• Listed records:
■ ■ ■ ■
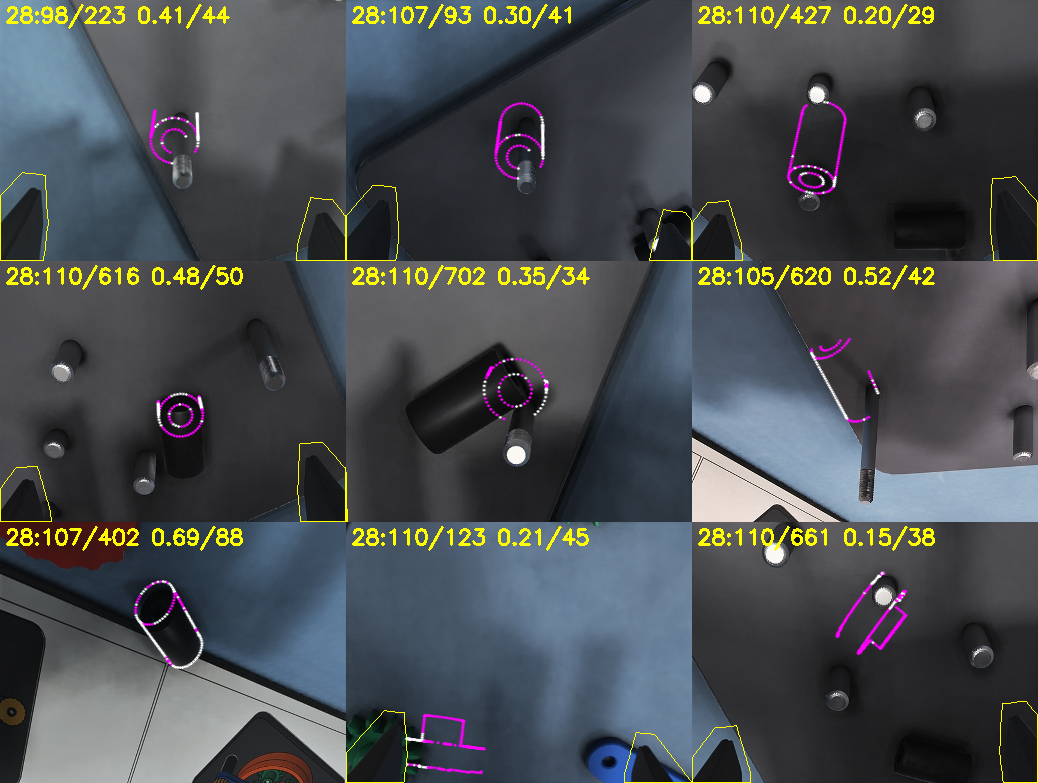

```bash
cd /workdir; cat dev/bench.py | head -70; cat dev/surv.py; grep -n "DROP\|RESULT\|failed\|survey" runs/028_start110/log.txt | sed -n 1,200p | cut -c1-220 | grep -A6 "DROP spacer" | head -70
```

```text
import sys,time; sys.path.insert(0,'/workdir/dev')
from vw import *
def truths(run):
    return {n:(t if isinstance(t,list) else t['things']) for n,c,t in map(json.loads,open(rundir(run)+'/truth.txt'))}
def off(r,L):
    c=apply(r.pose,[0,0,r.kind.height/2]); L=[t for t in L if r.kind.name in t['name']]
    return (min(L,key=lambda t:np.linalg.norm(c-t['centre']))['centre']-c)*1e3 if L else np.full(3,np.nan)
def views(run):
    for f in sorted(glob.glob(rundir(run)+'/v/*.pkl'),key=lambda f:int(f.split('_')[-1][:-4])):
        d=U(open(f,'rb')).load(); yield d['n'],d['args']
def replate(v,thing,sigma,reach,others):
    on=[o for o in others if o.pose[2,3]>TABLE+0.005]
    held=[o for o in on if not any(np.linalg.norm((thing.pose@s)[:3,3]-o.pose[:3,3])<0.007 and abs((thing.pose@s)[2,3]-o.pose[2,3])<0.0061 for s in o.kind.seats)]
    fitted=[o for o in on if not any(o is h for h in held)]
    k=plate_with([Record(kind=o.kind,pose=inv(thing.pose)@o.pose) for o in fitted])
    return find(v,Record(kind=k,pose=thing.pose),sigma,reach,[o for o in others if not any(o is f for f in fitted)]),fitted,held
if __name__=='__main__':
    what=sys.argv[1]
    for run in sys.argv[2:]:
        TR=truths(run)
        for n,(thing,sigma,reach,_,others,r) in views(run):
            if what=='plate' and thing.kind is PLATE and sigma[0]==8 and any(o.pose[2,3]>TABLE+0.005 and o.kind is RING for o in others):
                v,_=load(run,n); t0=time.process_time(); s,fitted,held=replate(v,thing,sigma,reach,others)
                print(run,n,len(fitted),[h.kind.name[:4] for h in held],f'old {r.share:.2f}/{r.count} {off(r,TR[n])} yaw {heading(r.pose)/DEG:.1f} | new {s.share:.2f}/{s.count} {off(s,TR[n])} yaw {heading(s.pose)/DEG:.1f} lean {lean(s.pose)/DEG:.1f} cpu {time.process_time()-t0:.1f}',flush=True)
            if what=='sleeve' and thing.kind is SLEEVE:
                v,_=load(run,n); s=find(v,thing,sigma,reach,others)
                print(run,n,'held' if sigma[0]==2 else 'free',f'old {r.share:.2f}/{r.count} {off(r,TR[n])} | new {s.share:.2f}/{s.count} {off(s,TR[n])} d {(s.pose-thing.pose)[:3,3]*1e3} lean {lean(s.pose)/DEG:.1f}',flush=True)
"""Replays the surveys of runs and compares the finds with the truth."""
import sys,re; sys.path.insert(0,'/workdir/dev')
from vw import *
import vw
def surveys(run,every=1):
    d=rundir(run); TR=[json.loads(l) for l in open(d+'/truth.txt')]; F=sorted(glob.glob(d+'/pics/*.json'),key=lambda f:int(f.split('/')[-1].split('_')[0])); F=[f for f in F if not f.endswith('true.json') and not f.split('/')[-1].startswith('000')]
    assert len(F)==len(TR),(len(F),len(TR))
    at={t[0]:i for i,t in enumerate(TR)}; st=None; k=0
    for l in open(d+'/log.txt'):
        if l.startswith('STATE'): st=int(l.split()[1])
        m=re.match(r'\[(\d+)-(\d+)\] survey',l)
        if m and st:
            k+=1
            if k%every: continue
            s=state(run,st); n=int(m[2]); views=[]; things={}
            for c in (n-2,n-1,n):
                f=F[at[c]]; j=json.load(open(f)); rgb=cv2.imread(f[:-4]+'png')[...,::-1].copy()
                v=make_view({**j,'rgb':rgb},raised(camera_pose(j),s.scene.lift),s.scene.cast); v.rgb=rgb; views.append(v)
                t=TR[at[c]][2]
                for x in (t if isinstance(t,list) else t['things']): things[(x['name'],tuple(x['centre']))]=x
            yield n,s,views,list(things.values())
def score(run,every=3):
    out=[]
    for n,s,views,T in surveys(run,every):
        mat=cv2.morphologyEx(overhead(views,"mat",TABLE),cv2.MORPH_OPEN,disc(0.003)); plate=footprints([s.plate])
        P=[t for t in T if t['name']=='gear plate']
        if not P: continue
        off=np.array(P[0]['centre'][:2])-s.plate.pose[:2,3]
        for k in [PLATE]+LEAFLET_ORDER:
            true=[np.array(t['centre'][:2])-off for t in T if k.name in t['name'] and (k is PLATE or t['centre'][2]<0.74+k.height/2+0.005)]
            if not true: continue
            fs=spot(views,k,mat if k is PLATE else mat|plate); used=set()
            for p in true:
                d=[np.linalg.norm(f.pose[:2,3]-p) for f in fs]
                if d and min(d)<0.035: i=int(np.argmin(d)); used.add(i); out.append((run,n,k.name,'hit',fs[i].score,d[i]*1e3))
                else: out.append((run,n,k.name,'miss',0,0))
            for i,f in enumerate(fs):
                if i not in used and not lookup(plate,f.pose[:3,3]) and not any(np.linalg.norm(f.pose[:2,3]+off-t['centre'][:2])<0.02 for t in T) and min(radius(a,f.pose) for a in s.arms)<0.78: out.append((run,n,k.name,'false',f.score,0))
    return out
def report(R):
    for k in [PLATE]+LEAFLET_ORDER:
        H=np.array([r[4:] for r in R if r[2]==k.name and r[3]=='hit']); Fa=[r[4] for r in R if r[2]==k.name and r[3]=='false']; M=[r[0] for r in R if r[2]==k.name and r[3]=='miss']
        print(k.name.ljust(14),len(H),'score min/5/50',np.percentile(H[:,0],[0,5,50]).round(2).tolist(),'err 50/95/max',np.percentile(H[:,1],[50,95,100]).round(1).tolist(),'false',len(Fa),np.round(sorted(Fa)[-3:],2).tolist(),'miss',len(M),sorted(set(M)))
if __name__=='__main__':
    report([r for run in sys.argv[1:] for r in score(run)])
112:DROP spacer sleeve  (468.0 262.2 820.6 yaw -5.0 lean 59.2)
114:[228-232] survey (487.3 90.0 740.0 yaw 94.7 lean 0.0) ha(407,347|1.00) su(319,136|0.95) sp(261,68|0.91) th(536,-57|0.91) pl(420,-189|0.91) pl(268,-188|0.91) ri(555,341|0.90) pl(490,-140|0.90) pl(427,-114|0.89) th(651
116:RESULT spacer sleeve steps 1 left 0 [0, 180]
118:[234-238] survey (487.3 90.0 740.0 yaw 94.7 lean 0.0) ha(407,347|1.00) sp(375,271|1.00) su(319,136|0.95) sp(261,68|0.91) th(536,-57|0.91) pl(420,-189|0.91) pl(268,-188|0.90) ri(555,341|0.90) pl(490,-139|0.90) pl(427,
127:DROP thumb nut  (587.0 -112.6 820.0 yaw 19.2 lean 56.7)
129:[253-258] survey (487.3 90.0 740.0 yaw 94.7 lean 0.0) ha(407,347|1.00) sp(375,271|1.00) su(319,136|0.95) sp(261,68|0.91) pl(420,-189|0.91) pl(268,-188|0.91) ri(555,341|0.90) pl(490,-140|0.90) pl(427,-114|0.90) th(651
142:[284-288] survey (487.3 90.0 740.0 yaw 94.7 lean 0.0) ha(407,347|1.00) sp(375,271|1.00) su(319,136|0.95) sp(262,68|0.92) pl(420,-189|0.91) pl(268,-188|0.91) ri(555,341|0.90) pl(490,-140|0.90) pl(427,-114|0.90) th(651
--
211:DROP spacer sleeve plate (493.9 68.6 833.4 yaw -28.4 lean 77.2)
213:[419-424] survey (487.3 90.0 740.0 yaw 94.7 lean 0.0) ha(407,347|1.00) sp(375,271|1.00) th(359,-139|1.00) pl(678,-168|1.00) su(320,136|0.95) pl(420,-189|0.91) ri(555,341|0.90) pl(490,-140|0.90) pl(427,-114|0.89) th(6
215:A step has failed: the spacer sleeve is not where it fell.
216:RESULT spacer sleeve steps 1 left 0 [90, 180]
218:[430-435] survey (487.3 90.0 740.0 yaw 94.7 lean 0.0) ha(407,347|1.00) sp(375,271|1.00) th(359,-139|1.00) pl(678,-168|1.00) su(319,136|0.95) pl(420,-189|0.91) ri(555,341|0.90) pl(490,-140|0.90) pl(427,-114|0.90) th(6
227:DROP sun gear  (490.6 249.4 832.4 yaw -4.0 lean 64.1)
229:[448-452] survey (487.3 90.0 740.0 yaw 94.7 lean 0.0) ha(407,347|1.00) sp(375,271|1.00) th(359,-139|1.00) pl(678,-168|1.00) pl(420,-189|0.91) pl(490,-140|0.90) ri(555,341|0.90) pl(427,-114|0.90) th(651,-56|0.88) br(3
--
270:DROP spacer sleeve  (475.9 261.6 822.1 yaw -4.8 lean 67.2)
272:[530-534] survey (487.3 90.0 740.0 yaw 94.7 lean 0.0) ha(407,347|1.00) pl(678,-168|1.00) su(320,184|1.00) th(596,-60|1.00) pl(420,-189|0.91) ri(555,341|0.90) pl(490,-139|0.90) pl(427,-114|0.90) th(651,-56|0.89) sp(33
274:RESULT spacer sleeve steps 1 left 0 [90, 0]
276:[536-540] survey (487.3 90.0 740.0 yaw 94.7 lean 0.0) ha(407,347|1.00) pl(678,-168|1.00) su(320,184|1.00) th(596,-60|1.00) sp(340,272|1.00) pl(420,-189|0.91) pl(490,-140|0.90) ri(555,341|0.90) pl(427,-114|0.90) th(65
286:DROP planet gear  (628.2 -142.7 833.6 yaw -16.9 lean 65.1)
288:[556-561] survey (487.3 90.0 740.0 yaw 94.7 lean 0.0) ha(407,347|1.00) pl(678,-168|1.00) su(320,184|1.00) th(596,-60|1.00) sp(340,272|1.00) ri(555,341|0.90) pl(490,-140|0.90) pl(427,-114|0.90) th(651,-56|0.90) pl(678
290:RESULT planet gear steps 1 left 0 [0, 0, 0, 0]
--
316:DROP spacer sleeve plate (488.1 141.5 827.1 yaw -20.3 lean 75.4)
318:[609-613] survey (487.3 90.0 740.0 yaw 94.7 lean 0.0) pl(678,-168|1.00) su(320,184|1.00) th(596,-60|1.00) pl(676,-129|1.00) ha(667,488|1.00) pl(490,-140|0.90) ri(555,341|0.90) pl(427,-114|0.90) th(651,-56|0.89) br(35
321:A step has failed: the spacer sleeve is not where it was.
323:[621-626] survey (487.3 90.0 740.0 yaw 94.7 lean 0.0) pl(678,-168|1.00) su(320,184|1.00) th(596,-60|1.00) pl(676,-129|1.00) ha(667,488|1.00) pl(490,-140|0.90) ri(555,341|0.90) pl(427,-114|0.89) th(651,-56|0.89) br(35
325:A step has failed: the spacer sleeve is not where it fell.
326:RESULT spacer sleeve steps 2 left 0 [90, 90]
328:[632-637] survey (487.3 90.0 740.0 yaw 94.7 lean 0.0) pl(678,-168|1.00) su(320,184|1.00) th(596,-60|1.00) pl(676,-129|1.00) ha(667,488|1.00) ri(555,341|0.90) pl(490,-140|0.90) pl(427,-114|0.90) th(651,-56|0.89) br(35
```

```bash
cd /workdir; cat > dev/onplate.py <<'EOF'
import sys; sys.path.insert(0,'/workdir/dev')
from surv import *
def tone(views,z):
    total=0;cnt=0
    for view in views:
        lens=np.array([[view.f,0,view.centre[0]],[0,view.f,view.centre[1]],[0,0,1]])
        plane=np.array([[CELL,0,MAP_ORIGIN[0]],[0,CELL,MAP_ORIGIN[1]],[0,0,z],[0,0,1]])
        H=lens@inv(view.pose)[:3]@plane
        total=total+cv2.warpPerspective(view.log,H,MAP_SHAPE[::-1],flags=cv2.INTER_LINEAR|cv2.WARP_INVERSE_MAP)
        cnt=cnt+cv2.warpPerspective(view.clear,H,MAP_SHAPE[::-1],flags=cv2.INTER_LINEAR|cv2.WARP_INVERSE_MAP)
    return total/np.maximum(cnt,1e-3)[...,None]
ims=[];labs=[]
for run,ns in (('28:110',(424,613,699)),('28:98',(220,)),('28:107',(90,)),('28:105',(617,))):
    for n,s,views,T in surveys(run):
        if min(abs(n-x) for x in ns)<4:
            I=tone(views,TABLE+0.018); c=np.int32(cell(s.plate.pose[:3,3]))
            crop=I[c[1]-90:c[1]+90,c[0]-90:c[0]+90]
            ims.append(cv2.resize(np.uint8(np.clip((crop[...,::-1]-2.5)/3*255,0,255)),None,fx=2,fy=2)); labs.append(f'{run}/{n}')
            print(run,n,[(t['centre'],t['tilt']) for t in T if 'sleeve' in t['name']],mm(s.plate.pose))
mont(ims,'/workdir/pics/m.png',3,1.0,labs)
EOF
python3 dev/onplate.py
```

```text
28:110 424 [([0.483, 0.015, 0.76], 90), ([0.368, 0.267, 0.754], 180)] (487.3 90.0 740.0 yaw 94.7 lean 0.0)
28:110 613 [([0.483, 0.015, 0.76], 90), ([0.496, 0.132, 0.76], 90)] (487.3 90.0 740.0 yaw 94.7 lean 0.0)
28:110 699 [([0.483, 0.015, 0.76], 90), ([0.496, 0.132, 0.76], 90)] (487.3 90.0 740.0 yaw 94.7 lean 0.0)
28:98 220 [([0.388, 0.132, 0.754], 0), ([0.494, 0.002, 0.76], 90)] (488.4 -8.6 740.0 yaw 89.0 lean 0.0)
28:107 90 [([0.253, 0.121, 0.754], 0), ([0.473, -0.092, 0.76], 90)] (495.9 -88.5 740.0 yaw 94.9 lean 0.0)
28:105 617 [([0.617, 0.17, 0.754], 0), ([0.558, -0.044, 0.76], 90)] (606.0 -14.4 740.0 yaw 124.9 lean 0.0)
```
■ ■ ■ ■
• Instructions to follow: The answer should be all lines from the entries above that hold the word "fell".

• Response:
215:A step has failed: the spacer sleeve is not where it fell.
325:A step has failed: the spacer sleeve is not where it fell.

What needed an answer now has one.